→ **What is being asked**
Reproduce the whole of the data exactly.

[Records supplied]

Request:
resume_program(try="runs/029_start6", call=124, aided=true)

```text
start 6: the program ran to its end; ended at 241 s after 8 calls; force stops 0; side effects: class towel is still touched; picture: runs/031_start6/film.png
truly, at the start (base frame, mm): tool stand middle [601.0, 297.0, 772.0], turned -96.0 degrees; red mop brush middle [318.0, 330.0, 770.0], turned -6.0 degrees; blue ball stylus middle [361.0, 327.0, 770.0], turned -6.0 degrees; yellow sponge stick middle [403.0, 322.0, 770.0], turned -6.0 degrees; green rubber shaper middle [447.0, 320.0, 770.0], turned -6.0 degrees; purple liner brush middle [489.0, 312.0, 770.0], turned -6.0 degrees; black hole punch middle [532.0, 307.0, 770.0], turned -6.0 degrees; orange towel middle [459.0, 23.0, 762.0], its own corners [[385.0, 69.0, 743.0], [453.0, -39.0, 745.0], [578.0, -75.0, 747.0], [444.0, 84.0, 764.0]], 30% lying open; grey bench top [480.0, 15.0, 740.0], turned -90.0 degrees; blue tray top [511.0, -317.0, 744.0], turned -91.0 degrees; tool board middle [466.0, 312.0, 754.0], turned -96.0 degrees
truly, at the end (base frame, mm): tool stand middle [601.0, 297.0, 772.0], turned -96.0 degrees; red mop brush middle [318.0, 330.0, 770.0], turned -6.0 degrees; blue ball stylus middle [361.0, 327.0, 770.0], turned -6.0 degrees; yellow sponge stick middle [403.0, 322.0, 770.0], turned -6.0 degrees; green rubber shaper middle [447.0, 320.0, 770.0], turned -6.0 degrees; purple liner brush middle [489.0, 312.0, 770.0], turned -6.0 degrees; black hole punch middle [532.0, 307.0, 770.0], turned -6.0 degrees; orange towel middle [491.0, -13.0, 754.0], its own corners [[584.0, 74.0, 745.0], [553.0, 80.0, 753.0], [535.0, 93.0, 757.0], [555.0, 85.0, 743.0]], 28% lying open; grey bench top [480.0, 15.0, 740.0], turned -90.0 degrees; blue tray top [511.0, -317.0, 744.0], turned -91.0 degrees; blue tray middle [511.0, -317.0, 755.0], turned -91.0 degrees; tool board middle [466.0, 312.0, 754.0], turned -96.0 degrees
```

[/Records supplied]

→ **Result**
Request:
resume_program(try="runs/029_start6", call=124, aided=true)

```text
start 6: the program ran to its end; ended at 241 s after 8 calls; force stops 0; side effects: class towel is still touched; picture: runs/031_start6/film.png
truly, at the start (base frame, mm): tool stand middle [601.0, 297.0, 772.0], turned -96.0 degrees; red mop brush middle [318.0, 330.0, 770.0], turned -6.0 degrees; blue ball stylus middle [361.0, 327.0, 770.0], turned -6.0 degrees; yellow sponge stick middle [403.0, 322.0, 770.0], turned -6.0 degrees; green rubber shaper middle [447.0, 320.0, 770.0], turned -6.0 degrees; purple liner brush middle [489.0, 312.0, 770.0], turned -6.0 degrees; black hole punch middle [532.0, 307.0, 770.0], turned -6.0 degrees; orange towel middle [459.0, 23.0, 762.0], its own corners [[385.0, 69.0, 743.0], [453.0, -39.0, 745.0], [578.0, -75.0, 747.0], [444.0, 84.0, 764.0]], 30% lying open; grey bench top [480.0, 15.0, 740.0], turned -90.0 degrees; blue tray top [511.0, -317.0, 744.0], turned -91.0 degrees; tool board middle [466.0, 312.0, 754.0], turned -96.0 degrees
truly, at the end (base frame, mm): tool stand middle [601.0, 297.0, 772.0], turned -96.0 degrees; red mop brush middle [318.0, 330.0, 770.0], turned -6.0 degrees; blue ball stylus middle [361.0, 327.0, 770.0], turned -6.0 degrees; yellow sponge stick middle [403.0, 322.0, 770.0], turned -6.0 degrees; green rubber shaper middle [447.0, 320.0, 770.0], turned -6.0 degrees; purple liner brush middle [489.0, 312.0, 770.0], turned -6.0 degrees; black hole punch middle [532.0, 307.0, 770.0], turned -6.0 degrees; orange towel middle [491.0, -13.0, 754.0], its own corners [[584.0, 74.0, 745.0], [553.0, 80.0, 753.0], [535.0, 93.0, 757.0], [555.0, 85.0, 743.0]], 28% lying open; grey bench top [480.0, 15.0, 740.0], turned -90.0 degrees; blue tray top [511.0, -317.0, 744.0], turned -91.0 degrees; blue tray middle [511.0, -317.0, 755.0], turned -91.0 degrees; tool board middle [466.0, 312.0, 754.0], turned -96.0 degrees
```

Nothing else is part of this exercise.